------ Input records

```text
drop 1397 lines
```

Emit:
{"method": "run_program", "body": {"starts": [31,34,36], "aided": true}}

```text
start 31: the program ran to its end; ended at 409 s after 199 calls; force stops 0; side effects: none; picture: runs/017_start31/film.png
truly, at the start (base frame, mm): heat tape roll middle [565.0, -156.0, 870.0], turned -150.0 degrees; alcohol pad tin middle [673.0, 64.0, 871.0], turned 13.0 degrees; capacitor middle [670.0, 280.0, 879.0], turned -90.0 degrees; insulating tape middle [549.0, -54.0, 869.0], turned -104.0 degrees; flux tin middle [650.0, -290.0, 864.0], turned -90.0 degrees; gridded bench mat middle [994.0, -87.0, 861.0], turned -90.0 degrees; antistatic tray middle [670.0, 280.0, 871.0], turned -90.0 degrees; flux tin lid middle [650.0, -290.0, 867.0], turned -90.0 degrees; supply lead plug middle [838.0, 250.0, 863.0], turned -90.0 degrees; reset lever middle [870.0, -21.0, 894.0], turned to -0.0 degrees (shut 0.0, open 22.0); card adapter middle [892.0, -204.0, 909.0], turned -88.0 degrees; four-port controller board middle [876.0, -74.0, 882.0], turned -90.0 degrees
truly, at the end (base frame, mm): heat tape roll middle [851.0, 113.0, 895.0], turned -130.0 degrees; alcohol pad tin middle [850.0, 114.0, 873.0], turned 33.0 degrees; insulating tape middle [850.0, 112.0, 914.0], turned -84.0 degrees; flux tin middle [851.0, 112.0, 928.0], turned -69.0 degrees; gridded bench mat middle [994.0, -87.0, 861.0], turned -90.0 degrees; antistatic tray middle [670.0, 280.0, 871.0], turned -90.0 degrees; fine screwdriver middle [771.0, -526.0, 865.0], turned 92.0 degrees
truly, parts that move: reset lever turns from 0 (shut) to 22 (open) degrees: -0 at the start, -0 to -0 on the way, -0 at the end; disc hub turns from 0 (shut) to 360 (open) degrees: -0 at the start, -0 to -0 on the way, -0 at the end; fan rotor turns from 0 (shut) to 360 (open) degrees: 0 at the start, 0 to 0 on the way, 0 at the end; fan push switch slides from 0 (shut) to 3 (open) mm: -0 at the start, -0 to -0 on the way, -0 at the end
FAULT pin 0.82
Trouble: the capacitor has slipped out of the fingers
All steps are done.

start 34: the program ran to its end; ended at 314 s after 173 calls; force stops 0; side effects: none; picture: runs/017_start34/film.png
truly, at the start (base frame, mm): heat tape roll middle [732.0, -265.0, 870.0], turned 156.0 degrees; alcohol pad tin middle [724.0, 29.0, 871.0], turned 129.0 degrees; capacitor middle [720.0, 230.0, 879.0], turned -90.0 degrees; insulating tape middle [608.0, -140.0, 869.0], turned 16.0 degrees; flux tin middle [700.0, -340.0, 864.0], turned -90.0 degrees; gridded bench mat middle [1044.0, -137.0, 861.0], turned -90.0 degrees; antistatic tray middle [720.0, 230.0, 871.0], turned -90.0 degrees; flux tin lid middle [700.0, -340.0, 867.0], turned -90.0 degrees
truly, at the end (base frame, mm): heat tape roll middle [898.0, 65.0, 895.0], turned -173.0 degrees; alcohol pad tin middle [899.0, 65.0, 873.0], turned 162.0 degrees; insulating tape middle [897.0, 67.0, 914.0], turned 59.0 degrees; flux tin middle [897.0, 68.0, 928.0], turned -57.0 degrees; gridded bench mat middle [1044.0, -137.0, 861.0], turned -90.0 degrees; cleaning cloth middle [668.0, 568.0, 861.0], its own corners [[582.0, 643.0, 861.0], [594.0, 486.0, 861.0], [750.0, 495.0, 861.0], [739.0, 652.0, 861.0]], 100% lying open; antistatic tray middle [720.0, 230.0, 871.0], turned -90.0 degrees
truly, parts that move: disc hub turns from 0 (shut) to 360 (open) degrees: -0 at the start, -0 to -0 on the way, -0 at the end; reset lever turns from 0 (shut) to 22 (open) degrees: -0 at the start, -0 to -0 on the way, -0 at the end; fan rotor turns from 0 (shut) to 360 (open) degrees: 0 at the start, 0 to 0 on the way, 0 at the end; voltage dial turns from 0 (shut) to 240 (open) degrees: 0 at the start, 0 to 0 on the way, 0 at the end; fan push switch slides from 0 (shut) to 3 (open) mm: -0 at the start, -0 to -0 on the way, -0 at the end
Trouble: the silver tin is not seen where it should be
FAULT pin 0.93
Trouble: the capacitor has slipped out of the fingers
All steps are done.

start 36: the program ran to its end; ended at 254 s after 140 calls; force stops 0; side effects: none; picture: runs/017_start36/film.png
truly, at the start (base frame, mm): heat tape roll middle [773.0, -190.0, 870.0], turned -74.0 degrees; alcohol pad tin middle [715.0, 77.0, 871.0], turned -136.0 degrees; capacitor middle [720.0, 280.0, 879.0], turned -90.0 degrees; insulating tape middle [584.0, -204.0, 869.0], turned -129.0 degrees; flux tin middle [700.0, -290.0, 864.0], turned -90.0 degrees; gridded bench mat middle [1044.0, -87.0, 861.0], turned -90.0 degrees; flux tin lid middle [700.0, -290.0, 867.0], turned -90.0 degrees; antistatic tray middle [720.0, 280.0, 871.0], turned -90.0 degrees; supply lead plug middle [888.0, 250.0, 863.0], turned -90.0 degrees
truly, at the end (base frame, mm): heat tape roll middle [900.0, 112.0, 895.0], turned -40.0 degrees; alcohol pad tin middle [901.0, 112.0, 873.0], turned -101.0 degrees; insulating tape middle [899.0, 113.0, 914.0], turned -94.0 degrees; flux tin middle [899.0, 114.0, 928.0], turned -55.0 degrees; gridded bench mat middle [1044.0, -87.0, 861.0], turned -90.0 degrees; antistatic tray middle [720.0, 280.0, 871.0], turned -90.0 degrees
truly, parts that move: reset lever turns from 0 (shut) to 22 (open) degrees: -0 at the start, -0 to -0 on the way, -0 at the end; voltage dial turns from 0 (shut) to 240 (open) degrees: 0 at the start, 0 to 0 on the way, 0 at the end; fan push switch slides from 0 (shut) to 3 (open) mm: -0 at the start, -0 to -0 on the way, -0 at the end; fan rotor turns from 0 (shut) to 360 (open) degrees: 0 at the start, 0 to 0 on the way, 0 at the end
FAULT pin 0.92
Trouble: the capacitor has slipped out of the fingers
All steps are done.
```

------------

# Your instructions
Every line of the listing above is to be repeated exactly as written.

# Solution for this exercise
```text
drop 1397 lines
```

Emit:
{"method": "run_program", "body": {"starts": [31,34,36], "aided": true}}

```text
start 31: the program ran to its end; ended at 409 s after 199 calls; force stops 0; side effects: none; picture: runs/017_start31/film.png
truly, at the start (base frame, mm): heat tape roll middle [565.0, -156.0, 870.0], turned -150.0 degrees; alcohol pad tin middle [673.0, 64.0, 871.0], turned 13.0 degrees; capacitor middle [670.0, 280.0, 879.0], turned -90.0 degrees; insulating tape middle [549.0, -54.0, 869.0], turned -104.0 degrees; flux tin middle [650.0, -290.0, 864.0], turned -90.0 degrees; gridded bench mat middle [994.0, -87.0, 861.0], turned -90.0 degrees; antistatic tray middle [670.0, 280.0, 871.0], turned -90.0 degrees; flux tin lid middle [650.0, -290.0, 867.0], turned -90.0 degrees; supply lead plug middle [838.0, 250.0, 863.0], turned -90.0 degrees; reset lever middle [870.0, -21.0, 894.0], turned to -0.0 degrees (shut 0.0, open 22.0); card adapter middle [892.0, -204.0, 909.0], turned -88.0 degrees; four-port controller board middle [876.0, -74.0, 882.0], turned -90.0 degrees
truly, at the end (base frame, mm): heat tape roll middle [851.0, 113.0, 895.0], turned -130.0 degrees; alcohol pad tin middle [850.0, 114.0, 873.0], turned 33.0 degrees; insulating tape middle [850.0, 112.0, 914.0], turned -84.0 degrees; flux tin middle [851.0, 112.0, 928.0], turned -69.0 degrees; gridded bench mat middle [994.0, -87.0, 861.0], turned -90.0 degrees; antistatic tray middle [670.0, 280.0, 871.0], turned -90.0 degrees; fine screwdriver middle [771.0, -526.0, 865.0], turned 92.0 degrees
truly, parts that move: reset lever turns from 0 (shut) to 22 (open) degrees: -0 at the start, -0 to -0 on the way, -0 at the end; disc hub turns from 0 (shut) to 360 (open) degrees: -0 at the start, -0 to -0 on the way, -0 at the end; fan rotor turns from 0 (shut) to 360 (open) degrees: 0 at the start, 0 to 0 on the way, 0 at the end; fan push switch slides from 0 (shut) to 3 (open) mm: -0 at the start, -0 to -0 on the way, -0 at the end
FAULT pin 0.82
Trouble: the capacitor has slipped out of the fingers
All steps are done.

start 34: the program ran to its end; ended at 314 s after 173 calls; force stops 0; side effects: none; picture: runs/017_start34/film.png
truly, at the start (base frame, mm): heat tape roll middle [732.0, -265.0, 870.0], turned 156.0 degrees; alcohol pad tin middle [724.0, 29.0, 871.0], turned 129.0 degrees; capacitor middle [720.0, 230.0, 879.0], turned -90.0 degrees; insulating tape middle [608.0, -140.0, 869.0], turned 16.0 degrees; flux tin middle [700.0, -340.0, 864.0], turned -90.0 degrees; gridded bench mat middle [1044.0, -137.0, 861.0], turned -90.0 degrees; antistatic tray middle [720.0, 230.0, 871.0], turned -90.0 degrees; flux tin lid middle [700.0, -340.0, 867.0], turned -90.0 degrees
truly, at the end (base frame, mm): heat tape roll middle [898.0, 65.0, 895.0], turned -173.0 degrees; alcohol pad tin middle [899.0, 65.0, 873.0], turned 162.0 degrees; insulating tape middle [897.0, 67.0, 914.0], turned 59.0 degrees; flux tin middle [897.0, 68.0, 928.0], turned -57.0 degrees; gridded bench mat middle [1044.0, -137.0, 861.0], turned -90.0 degrees; cleaning cloth middle [668.0, 568.0, 861.0], its own corners [[582.0, 643.0, 861.0], [594.0, 486.0, 861.0], [750.0, 495.0, 861.0], [739.0, 652.0, 861.0]], 100% lying open; antistatic tray middle [720.0, 230.0, 871.0], turned -90.0 degrees
truly, parts that move: disc hub turns from 0 (shut) to 360 (open) degrees: -0 at the start, -0 to -0 on the way, -0 at the end; reset lever turns from 0 (shut) to 22 (open) degrees: -0 at the start, -0 to -0 on the way, -0 at the end; fan rotor turns from 0 (shut) to 360 (open) degrees: 0 at the start, 0 to 0 on the way, 0 at the end; voltage dial turns from 0 (shut) to 240 (open) degrees: 0 at the start, 0 to 0 on the way, 0 at the end; fan push switch slides from 0 (shut) to 3 (open) mm: -0 at the start, -0 to -0 on the way, -0 at the end
Trouble: the silver tin is not seen where it should be
FAULT pin 0.93
Trouble: the capacitor has slipped out of the fingers
All steps are done.

start 36: the program ran to its end; ended at 254 s after 140 calls; force stops 0; side effects: none; picture: runs/017_start36/film.png
truly, at the start (base frame, mm): heat tape roll middle [773.0, -190.0, 870.0], turned -74.0 degrees; alcohol pad tin middle [715.0, 77.0, 871.0], turned -136.0 degrees; capacitor middle [720.0, 280.0, 879.0], turned -90.0 degrees; insulating tape middle [584.0, -204.0, 869.0], turned -129.0 degrees; flux tin middle [700.0, -290.0, 864.0], turned -90.0 degrees; gridded bench mat middle [1044.0, -87.0, 861.0], turned -90.0 degrees; flux tin lid middle [700.0, -290.0, 867.0], turned -90.0 degrees; antistatic tray middle [720.0, 280.0, 871.0], turned -90.0 degrees; supply lead plug middle [888.0, 250.0, 863.0], turned -90.0 degrees
truly, at the end (base frame, mm): heat tape roll middle [900.0, 112.0, 895.0], turned -40.0 degrees; alcohol pad tin middle [901.0, 112.0, 873.0], turned -101.0 degrees; insulating tape middle [899.0, 113.0, 914.0], turned -94.0 degrees; flux tin middle [899.0, 114.0, 928.0], turned -55.0 degrees; gridded bench mat middle [1044.0, -87.0, 861.0], turned -90.0 degrees; antistatic tray middle [720.0, 280.0, 871.0], turned -90.0 degrees
truly, parts that move: reset lever turns from 0 (shut) to 22 (open) degrees: -0 at the start, -0 to -0 on the way, -0 at the end; voltage dial turns from 0 (shut) to 240 (open) degrees: 0 at the start, 0 to 0 on the way, 0 at the end; fan push switch slides from 0 (shut) to 3 (open) mm: -0 at the start, -0 to -0 on the way, -0 at the end; fan rotor turns from 0 (shut) to 360 (open) degrees: 0 at the start, 0 to 0 on the way, 0 at the end
FAULT pin 0.92
Trouble: the capacitor has slipped out of the fingers
All steps are done.
```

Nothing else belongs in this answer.